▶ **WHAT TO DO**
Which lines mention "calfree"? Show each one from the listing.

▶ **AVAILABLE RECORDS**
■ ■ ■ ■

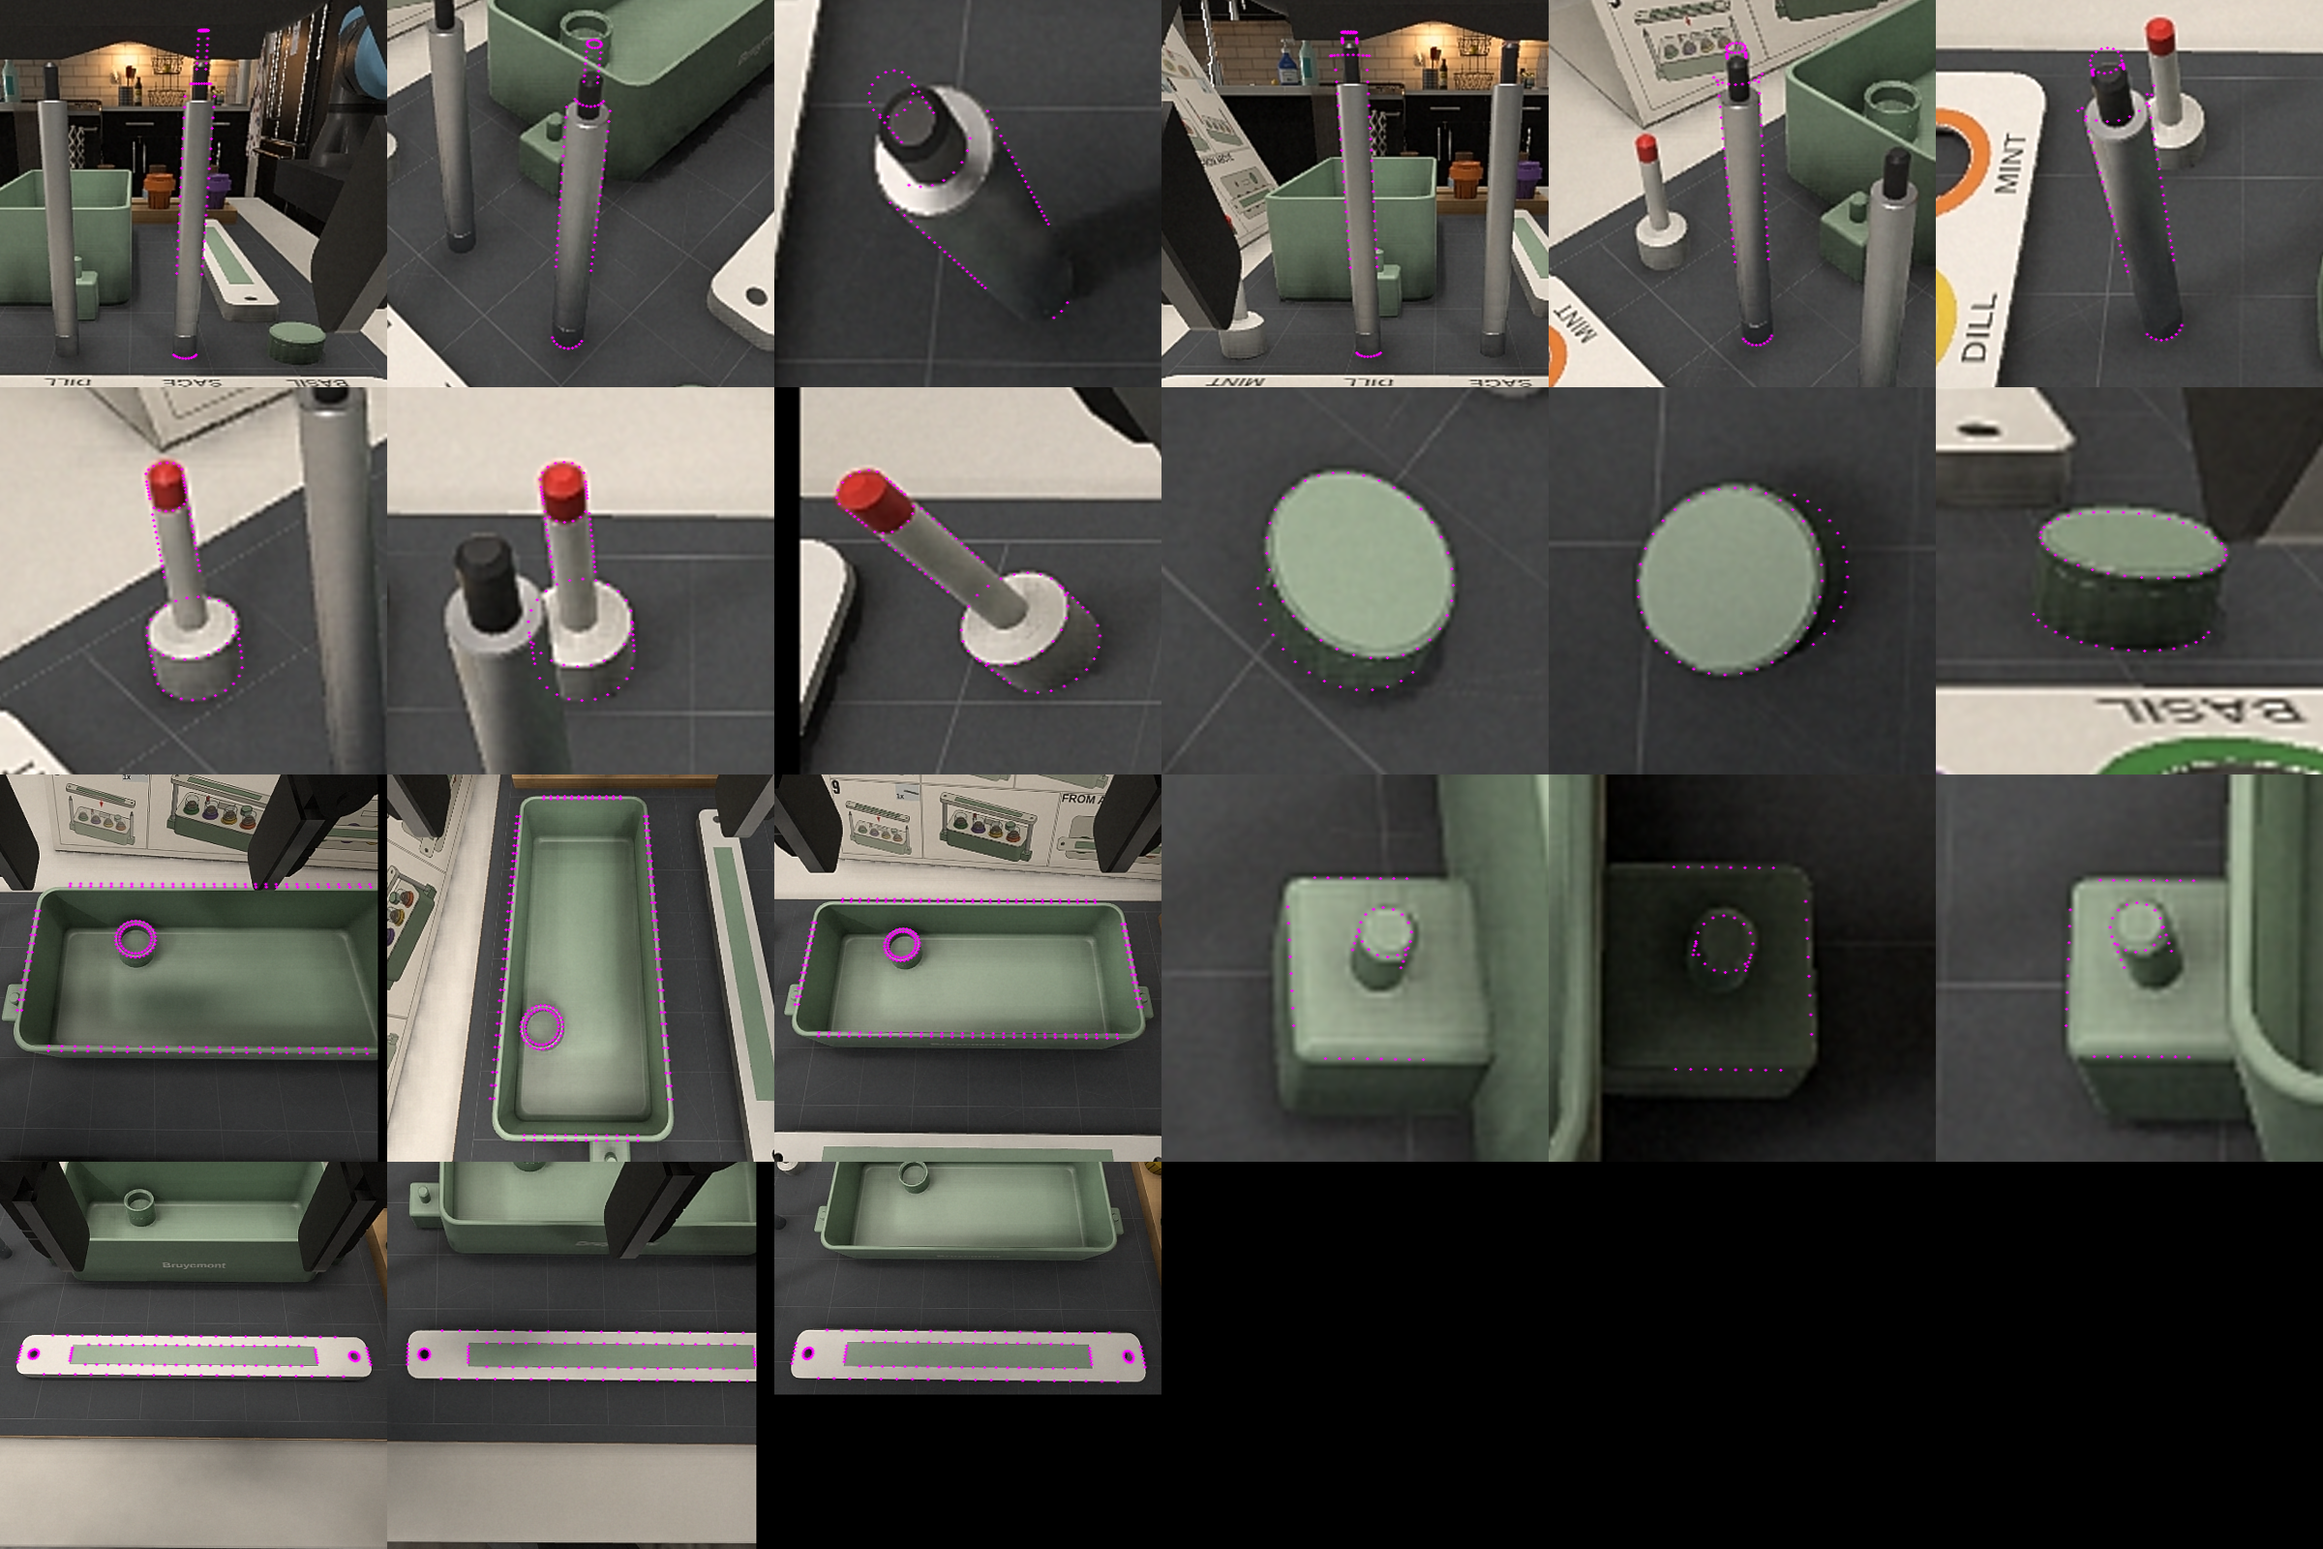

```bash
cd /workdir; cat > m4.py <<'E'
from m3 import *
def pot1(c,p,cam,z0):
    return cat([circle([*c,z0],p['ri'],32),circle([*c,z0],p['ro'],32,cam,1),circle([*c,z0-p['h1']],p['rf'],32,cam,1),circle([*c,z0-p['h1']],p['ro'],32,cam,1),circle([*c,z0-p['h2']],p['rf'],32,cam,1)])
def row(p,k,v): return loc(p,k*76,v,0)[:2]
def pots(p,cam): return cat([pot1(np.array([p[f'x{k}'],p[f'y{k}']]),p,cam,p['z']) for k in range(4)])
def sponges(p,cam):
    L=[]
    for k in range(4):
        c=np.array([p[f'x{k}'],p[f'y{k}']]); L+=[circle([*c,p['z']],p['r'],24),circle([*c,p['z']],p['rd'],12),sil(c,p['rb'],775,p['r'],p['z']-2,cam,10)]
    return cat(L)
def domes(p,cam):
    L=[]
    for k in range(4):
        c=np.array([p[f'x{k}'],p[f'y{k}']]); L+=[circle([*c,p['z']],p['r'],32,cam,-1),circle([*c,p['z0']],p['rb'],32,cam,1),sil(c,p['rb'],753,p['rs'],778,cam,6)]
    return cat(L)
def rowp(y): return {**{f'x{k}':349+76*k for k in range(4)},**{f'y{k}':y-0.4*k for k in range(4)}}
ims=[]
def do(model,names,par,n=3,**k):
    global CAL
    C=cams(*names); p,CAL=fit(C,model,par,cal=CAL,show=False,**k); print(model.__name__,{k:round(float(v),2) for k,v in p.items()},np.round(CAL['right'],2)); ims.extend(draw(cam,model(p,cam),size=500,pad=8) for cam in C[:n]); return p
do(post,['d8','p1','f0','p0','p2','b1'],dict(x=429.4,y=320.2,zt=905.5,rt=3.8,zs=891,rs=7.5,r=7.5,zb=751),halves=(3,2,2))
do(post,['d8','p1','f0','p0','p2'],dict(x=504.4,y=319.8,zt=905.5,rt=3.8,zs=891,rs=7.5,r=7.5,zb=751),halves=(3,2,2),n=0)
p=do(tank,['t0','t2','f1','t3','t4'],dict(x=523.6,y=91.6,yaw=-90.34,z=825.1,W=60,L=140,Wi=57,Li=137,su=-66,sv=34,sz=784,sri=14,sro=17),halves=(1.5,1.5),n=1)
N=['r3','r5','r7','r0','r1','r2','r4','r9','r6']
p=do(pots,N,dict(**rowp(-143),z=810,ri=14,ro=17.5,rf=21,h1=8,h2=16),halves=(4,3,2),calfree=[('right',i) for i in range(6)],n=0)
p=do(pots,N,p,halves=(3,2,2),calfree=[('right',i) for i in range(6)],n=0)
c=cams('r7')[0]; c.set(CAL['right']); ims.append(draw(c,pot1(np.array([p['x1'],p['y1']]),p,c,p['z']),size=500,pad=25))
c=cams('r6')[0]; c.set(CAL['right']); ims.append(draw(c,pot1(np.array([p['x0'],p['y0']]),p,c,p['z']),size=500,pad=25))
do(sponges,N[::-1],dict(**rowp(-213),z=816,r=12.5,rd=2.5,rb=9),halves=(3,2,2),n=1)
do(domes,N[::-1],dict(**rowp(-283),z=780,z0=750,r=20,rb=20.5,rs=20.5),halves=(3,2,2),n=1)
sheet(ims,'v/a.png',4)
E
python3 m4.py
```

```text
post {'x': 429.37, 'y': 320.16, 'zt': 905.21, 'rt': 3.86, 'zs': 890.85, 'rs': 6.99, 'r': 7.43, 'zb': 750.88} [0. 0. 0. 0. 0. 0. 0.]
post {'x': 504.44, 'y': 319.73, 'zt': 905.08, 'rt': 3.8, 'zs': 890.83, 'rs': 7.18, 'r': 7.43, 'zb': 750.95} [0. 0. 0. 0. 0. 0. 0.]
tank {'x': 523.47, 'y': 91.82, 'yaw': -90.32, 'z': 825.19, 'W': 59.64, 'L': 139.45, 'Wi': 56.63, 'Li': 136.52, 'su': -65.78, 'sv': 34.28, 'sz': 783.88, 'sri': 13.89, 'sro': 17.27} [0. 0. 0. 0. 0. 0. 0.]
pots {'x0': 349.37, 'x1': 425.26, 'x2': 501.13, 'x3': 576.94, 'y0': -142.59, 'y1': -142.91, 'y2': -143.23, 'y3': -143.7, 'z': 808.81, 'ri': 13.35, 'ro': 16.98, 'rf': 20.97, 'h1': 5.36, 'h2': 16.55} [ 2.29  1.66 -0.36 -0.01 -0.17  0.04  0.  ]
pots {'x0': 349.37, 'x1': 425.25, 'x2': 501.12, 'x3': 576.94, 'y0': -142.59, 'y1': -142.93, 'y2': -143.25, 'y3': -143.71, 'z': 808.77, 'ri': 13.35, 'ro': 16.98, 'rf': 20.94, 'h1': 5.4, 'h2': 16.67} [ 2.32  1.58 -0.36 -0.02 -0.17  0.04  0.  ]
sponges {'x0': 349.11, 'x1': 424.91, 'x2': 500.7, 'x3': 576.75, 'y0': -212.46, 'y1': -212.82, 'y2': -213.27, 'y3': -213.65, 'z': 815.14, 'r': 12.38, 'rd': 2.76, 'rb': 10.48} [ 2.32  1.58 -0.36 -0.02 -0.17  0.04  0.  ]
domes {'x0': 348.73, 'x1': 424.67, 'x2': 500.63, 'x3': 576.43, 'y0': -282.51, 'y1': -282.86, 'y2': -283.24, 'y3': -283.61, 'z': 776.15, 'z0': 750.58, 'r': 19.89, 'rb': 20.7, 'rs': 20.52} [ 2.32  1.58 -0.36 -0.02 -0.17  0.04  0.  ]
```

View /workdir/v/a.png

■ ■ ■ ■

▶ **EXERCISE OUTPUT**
p=do(pots,N,dict(**rowp(-143),z=810,ri=14,ro=17.5,rf=21,h1=8,h2=16),halves=(4,3,2),calfree=[('right',i) for i in range(6)],n=0)
p=do(pots,N,p,halves=(3,2,2),calfree=[('right',i) for i in range(6)],n=0)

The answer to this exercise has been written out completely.